So, I’m still perusing Irene Kuo’s Key to Chinese Cooking, and along the way, I happened on a chapter that talked about Asian noodles and how you could basically substitute spaghetti for Chinese egg noodles. Which struck me as odd because they don’t taste anything alike, but… See, the book was written in the seventies, and back then, finding genuine egg noodles in the middle of the US must have been really hard (to some extent, it’s still freaking hard to find proper egg noodles in my part of the Parisian suburbs). And this put me in mind of a conversation I was having with a friend of mine, about how nước mắm used to be so hard to find in France, so the very first recipes that the Vietnamese immigrants came up with had to make do with soy sauce (which, again, tastes nothing like nước mắm)…
It all comes back to a subject I find fascinating: the authenticity of cuisine—something I see crop up a lot on the Internet, especially with regards to cookbooks. What makes an authentic recipe? What is and is not an acceptable variant? How should a cuisine as a whole be judged? Because the truth is, like cultures, cuisines merge and adapt and evolve. Sometimes, they adapt because they don’t have basic ingredients: there’s a very cute Vietnamese cookbook in French, Le Chant du Riz Pilé (Song of Crushed/Ground Rice), which makes do without half the Vietnamese staples because it’s an old book and those staples weren’t available in France at the time.
Sometimes, they merge with other cultures: The most well-known Vietnamese dishes, phở and bánh mì, didn’t actually exist before the turn of the twentieth century: they’re creations made in the melting pot of Vietnamese, Chinese, and French cultures. Likewise, there’s a pretty common Vietnamese dish, thịt bò khô (beef stew), which has more than a few common points with an equally famous French dish, boeuf bourguignon (the Vietnamese version has more spices and herbs, but it’s strikingly similar). French cuisine now, as compared to the one at the turn of the century, has grown to include Levantine and Maghrebi dishes such as taboulé and couscous, and Italian pasta has basically become part of every cook’s repertoire.
In the specific case of immigrants, new dishes are created, whether for the diaspora or for a foreign audience: General Tso’s chicken is a pretty good example of a typical Chinese-American dish that you won’t find in Chinese restaurants in France (and, if Wikipedia is correct, which isn’t always the case, a dish that the Chinese in China didn’t much appreciate).
Dishes fall out of favour or are only cooked within the home of immigrants because the majority doesn’t appreciate them: there is a fascinating phenomenon whereby most foreign restaurants in a given country will serve the same staples because they’re the ones that the majority of people appreciate.
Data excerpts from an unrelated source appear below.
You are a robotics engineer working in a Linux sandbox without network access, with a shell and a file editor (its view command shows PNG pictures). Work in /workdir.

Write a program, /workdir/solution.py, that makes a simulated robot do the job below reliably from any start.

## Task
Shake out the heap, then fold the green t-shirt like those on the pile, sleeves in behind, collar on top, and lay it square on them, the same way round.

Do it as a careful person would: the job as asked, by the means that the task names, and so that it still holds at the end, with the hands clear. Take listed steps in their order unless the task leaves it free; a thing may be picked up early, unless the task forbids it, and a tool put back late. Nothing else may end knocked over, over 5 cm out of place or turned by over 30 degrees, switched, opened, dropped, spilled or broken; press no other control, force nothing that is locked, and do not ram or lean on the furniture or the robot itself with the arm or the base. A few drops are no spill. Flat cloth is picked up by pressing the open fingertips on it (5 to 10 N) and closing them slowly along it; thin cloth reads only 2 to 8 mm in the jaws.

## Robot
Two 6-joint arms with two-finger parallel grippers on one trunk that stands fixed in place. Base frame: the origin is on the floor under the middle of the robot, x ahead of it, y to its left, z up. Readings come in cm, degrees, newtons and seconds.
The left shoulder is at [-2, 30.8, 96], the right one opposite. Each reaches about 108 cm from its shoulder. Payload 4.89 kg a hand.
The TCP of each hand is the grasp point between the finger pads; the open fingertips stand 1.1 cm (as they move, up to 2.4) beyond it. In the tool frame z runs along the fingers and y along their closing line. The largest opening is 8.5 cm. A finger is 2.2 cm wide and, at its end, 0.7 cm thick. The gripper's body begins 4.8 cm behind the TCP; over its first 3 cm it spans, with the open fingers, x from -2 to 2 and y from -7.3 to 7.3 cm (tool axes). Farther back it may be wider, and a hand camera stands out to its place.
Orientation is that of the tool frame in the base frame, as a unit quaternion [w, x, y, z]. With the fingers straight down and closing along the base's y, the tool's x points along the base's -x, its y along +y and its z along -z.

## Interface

It can be because the majority of people are not immigrants, and are freaked out by stuff like pigs’ ears; but it can also be because ingredients just aren’t the same. In Vietnamese cooking, chicken used to be a luxury served mostly for feasts, but when the Vietnamese arrived in France and in the US, they found that chicken was available really cheap, and so chicken began to feature on the menu a lot more than in Vietnam. Most Chinese restaurants in France serve the same things; the few Chinese restaurants I tried in the US also served the same things—but not at all the same as the French Chinese restaurants. It’s a fascinating process of accretion, whereby some parts of the cuisine just vanish and others acquire a disproportionate weight depending on where and when the immigration happens. And, sometimes, things just change because time passes and mentalities change. French cuisine used to rely a lot on butter for cooking and on ingredients like homemade stocks. Today, we’re more health-conscious (I don’t use butter, though I do know people who still do), and we’re more pressed for time—so the time-consuming parts of cooking, such as making stock, tend to get skipped (again, I do know people who make stock. It’s just not the norm anymore). What my French great-grandparents considered a good meal probably would have not have appealed to me, and what I eat today would probably seem strange to them (even sticking to broadly French/European dishes. Let’s leave the nước mắm out of this for the moment…).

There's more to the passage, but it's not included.